The key points in the TDP from a logistics perspective are:

Phase out of polluting vehicles

The intention is for the sale of new petrol and diesel HGVs to end by 2040 (or 2035 for HGVs under 26 tonnes). This timeline is, however, subject to public consultation, which opened at the same time as the publication of the TDP.

Incentives to decarbonise

The Government has committed to providing a package of financial and non-financial incentives to accelerate the move towards a greener logistics industry, including in relation to the use of zero emission trucks. Whilst no new schemes are announced, the TDP refers to the grants that are already available for specific truck models that cover 20% of the purchase price (up to a maximum of £16,000). It is unclear, however, how long these existing grants will be available for and what other incentives might be announced in the future.

Shift to alternative delivery methods

One of the clear themes in the TDP is the intention to move away from road and aviation haulage towards more environmentally-friendly options, including rail and inland waterways. According to 2019 Department for Transport statistics, 18% of road transport emissions are attributable to HGVs and therefore this modal shift is intended to address the corresponding environmental impact.

The TDP has been broadly welcomed by many in the industry. This includes the Director of Policy at Logistics UK, who has welcomed the “confidence and clarity” that the plan will provide to logistics businesses on the next steps they will need to take on the road to net zero.

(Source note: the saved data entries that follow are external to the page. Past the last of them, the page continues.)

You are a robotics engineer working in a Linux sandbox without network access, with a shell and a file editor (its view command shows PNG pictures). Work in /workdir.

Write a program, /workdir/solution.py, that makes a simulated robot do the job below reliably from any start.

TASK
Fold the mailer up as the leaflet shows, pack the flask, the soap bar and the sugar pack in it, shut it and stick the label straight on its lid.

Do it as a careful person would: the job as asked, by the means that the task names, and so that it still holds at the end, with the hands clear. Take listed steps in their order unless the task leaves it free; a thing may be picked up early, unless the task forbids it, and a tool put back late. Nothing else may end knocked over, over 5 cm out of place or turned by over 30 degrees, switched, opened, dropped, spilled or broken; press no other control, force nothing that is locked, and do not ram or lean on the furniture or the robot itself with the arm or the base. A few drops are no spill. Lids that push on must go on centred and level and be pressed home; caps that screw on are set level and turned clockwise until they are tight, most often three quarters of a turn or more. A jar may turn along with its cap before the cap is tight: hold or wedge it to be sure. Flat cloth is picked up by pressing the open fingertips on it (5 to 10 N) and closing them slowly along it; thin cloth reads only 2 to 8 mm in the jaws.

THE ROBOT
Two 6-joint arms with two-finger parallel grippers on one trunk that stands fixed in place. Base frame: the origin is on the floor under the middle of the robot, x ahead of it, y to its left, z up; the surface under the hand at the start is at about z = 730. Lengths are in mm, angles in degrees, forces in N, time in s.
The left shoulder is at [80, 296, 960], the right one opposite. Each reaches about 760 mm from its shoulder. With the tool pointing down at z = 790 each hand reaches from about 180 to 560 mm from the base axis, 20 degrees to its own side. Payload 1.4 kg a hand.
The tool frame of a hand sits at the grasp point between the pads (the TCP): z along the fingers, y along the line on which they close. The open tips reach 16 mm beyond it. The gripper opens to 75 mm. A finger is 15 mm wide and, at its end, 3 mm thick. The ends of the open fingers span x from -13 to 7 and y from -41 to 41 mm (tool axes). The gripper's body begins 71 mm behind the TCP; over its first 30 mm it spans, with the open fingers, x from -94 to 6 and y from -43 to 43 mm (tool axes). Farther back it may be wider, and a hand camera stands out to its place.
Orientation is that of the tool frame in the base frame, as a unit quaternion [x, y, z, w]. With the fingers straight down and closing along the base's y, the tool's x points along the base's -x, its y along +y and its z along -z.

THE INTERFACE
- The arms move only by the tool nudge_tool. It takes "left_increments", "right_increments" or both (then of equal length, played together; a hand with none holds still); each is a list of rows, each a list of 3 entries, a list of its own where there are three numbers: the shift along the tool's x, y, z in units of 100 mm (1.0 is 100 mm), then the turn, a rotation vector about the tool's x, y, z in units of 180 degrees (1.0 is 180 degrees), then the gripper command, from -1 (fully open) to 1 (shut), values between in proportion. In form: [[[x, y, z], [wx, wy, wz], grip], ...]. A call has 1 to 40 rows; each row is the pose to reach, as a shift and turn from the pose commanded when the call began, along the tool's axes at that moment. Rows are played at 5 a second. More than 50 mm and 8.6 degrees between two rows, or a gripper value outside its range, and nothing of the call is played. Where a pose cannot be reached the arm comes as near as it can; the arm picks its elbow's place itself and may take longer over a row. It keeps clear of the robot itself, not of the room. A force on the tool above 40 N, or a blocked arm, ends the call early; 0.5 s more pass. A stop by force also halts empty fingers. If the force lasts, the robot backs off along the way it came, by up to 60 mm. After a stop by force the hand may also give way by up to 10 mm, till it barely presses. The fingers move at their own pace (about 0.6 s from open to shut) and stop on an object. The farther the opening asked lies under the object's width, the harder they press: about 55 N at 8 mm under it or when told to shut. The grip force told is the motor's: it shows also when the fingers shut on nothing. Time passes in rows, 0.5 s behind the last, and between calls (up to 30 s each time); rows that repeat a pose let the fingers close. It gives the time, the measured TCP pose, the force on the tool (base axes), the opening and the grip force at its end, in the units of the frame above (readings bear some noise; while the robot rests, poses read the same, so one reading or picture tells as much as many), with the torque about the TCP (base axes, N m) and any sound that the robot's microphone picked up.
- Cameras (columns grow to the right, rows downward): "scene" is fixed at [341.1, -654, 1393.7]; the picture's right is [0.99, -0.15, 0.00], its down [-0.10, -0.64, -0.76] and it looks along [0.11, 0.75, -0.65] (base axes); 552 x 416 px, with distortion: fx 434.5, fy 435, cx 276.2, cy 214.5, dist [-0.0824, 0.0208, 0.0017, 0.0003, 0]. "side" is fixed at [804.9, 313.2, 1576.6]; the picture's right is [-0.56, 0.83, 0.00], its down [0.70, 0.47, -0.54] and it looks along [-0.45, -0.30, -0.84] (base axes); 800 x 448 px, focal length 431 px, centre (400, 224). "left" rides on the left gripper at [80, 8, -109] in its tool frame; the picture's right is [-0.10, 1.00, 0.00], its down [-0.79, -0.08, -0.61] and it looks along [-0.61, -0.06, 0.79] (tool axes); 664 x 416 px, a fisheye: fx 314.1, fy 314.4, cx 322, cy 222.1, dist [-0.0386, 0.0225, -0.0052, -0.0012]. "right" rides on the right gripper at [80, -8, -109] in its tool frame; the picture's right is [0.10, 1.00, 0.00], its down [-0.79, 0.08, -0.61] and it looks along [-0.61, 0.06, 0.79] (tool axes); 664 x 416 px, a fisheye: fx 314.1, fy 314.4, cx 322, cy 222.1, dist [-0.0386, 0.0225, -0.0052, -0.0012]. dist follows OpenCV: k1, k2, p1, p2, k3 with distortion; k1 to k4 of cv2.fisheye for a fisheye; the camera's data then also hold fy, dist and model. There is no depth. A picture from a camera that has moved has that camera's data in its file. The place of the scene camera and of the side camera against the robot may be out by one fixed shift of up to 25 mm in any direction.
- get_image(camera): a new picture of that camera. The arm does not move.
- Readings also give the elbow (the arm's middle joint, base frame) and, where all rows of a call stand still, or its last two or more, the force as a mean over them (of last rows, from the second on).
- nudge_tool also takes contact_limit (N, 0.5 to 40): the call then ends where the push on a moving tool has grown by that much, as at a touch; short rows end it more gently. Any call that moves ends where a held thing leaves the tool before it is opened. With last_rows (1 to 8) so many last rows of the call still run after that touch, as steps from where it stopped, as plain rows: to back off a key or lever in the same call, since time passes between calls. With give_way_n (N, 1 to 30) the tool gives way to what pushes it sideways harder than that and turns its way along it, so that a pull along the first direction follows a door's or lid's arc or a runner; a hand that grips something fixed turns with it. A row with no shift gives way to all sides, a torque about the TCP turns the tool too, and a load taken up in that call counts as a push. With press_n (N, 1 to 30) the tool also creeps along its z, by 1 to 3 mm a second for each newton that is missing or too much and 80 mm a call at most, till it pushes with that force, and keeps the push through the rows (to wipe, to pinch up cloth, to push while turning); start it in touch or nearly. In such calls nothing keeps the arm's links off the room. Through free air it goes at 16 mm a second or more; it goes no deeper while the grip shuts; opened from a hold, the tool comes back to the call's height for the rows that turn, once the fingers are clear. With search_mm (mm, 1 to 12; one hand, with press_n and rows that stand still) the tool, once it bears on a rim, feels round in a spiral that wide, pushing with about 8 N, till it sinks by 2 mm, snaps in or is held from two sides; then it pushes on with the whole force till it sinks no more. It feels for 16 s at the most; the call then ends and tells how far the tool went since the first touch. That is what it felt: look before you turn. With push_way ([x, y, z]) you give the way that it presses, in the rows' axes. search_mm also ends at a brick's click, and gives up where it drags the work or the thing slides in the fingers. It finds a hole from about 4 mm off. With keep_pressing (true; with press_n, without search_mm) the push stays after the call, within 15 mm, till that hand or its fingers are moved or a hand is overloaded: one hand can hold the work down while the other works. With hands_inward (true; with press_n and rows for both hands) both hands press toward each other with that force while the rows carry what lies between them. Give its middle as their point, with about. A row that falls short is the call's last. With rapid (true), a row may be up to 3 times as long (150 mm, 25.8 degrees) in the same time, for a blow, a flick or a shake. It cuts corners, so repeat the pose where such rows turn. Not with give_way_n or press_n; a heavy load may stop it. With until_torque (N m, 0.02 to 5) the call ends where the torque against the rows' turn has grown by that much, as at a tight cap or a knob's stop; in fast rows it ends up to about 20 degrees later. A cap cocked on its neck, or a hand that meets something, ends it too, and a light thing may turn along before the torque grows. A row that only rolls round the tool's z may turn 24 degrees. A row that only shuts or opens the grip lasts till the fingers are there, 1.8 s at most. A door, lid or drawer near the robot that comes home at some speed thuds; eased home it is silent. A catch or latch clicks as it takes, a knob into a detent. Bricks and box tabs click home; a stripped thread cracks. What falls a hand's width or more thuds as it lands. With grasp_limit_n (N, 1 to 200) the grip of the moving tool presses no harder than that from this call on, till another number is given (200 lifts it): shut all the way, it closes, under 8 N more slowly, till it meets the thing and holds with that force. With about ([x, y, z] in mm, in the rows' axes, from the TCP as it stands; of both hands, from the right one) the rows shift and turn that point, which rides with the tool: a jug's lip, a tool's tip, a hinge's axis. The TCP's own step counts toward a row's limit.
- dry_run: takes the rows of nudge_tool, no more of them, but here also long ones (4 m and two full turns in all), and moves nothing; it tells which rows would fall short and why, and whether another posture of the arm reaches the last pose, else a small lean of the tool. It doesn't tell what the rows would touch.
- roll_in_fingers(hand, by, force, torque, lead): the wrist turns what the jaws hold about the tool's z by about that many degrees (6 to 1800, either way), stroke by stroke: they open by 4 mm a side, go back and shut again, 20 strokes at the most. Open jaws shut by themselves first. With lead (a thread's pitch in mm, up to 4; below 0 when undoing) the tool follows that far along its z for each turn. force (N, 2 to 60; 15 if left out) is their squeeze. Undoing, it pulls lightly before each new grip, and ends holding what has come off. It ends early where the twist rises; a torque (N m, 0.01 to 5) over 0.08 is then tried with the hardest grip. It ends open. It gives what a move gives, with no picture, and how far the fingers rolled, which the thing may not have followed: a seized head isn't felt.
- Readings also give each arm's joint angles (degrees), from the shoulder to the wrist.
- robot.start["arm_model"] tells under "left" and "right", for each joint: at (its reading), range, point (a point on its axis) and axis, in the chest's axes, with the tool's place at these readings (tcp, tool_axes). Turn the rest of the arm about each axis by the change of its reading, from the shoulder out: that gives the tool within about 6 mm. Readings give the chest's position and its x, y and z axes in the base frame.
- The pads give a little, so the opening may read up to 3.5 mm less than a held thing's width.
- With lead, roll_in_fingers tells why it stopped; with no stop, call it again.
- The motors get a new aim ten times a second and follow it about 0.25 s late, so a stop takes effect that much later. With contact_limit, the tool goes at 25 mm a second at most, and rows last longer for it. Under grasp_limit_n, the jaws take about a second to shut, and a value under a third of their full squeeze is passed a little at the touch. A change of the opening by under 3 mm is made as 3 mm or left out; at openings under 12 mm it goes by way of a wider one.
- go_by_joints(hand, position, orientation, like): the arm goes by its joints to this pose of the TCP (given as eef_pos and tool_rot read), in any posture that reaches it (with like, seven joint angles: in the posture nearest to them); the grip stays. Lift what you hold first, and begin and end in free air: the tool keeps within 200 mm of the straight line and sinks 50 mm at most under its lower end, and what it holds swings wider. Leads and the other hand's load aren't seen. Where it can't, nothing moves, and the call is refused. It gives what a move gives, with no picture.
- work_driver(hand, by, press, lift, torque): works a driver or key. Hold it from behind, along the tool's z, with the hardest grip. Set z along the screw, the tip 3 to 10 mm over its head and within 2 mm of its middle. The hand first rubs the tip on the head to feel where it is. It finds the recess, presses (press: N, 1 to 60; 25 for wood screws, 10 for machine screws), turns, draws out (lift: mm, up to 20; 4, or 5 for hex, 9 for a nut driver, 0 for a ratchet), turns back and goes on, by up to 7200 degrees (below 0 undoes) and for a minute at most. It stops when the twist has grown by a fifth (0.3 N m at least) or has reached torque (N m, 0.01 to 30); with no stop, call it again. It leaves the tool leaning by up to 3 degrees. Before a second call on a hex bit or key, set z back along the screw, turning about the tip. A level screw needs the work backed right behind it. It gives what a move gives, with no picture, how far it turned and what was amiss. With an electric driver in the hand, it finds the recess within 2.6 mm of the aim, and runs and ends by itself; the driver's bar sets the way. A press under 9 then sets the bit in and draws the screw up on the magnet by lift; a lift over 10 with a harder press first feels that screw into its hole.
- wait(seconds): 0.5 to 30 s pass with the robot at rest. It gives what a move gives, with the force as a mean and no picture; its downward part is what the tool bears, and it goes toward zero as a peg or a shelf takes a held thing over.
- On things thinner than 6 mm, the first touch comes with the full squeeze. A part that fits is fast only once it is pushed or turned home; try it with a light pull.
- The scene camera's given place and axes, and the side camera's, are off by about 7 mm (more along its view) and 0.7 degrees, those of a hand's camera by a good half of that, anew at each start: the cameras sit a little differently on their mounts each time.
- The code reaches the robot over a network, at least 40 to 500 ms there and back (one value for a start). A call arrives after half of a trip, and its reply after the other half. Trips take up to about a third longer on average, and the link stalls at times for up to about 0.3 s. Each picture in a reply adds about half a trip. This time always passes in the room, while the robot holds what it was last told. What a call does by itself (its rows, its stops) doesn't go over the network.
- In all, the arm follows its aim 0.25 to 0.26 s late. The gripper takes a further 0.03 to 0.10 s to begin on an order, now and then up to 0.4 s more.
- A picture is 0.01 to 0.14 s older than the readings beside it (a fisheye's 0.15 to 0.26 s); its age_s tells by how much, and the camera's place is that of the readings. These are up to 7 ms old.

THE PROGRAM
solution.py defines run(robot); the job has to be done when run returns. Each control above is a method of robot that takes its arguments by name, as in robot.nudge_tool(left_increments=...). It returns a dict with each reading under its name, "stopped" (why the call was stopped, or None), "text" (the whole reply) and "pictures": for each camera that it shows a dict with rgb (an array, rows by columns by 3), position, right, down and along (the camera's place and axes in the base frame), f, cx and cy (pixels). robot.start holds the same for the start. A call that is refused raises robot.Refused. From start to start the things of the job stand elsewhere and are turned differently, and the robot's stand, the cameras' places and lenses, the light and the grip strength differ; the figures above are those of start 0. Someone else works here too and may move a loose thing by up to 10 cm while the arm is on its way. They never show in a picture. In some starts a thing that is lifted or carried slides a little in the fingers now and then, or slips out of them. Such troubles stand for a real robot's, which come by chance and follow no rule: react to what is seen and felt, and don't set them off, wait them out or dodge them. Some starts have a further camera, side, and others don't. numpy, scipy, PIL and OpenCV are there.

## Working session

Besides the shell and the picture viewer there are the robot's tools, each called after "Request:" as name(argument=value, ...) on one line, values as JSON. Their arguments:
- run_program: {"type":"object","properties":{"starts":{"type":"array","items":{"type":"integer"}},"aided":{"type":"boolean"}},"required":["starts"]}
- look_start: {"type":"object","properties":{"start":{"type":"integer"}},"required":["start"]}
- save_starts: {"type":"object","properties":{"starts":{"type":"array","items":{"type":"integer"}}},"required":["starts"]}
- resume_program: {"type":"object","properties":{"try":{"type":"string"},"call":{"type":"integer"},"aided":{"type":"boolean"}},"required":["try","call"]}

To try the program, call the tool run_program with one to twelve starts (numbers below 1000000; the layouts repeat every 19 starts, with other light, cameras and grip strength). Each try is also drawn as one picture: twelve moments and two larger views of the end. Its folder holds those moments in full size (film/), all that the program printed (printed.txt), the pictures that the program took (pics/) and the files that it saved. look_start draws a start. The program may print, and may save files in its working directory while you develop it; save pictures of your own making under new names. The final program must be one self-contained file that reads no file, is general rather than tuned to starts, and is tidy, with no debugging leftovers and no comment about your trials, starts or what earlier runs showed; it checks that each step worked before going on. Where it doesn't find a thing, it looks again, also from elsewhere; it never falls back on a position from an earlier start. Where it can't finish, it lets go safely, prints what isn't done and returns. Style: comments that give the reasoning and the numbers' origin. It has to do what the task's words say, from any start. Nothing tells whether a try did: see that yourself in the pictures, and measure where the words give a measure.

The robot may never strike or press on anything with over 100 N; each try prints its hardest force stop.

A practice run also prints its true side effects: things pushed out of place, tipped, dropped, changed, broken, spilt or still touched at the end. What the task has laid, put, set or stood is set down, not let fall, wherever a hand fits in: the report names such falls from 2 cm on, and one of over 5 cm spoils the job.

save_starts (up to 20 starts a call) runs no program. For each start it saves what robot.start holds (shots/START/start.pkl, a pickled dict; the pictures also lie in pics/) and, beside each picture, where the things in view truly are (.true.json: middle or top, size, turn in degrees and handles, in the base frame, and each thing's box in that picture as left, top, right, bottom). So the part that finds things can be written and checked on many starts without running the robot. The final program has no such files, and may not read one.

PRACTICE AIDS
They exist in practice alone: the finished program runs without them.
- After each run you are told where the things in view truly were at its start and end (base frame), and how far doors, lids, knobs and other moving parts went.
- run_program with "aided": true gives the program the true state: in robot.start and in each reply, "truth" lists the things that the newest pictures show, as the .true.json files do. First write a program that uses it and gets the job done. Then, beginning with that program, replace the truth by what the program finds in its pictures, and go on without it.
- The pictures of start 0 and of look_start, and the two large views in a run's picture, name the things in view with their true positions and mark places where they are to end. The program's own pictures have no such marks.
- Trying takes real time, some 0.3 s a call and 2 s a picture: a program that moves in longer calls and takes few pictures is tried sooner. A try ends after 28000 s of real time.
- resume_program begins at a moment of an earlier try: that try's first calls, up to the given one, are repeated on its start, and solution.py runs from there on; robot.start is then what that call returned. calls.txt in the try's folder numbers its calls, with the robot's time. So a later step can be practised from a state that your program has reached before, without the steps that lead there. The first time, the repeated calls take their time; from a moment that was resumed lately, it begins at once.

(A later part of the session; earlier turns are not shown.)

Nevertheless, the TDP still presents a number of potential challenges for developers and operators of logistics warehouses, including:

Level of technology

Whilst the TDP mentions that zero emission trucks are already entering into the market, these vehicles are still in the infancy of their development. The TDP specifically refers to the DAF LF Electric truck as a case study, which has a 175-mile range on a single charge. Clearly, the range of these vehicles will need to significantly increase before they are adopted wholesale across the industry for long-distance deliveries.

Cost

One of the main concerns regarding the TDP is who will pay for the decarbonisation agenda, especially once current financial incentives are tightened. The higher cost of green technologies compared to their fossil fuel counterparts has, of course, been a significant constraint for the adoption of green technologies across society and clearly the cost of greener delivery vehicles will still be a barrier for many businesses for some time to come. The adoption of electric- or even hydrogen-powered HGVs will also mean that existing fleets will depreciate in value, which presents an additional cost to businesses.

Infrastructure

The use of greener HGVs will require logistics warehouses to have in-built electric charging points. This will have an impact on the cost and complexity of warehouses, which will need to be factored into the development of new sites and the retrofitting of existing buildings. The installation of electric charging points will also put pressure on the national grid infrastructure, particularly in concentrated locations where a number of logistics warehouses are based.

Location

The adoption of alternative methods of freight will also affect developers’ decisions over where they acquire land for development going forward. Warehouses will need to be built closer to existing rail networks and waterways in order for the TDP’s modal shift away from road haulage to be successful. Tesco’s recent £5 million investment into their rail delivery network may be a sign of things to come in this area.

For additional insight and commentary on sustainability and the wider topic of ESG, please visit our dedicated, cross-industry Sustainability and ESG hub.

Dan is an Associate in our Construction team.


Our Sustainability Hub

Our sustainability hub brings together the team’s insights and legal expertise on a broad range of environmental matters that affect our clients’ business and personal affairs. This is a rapidly evolving and wide-ranging area of law and we will continue to share our insights about related legal developments on this hub.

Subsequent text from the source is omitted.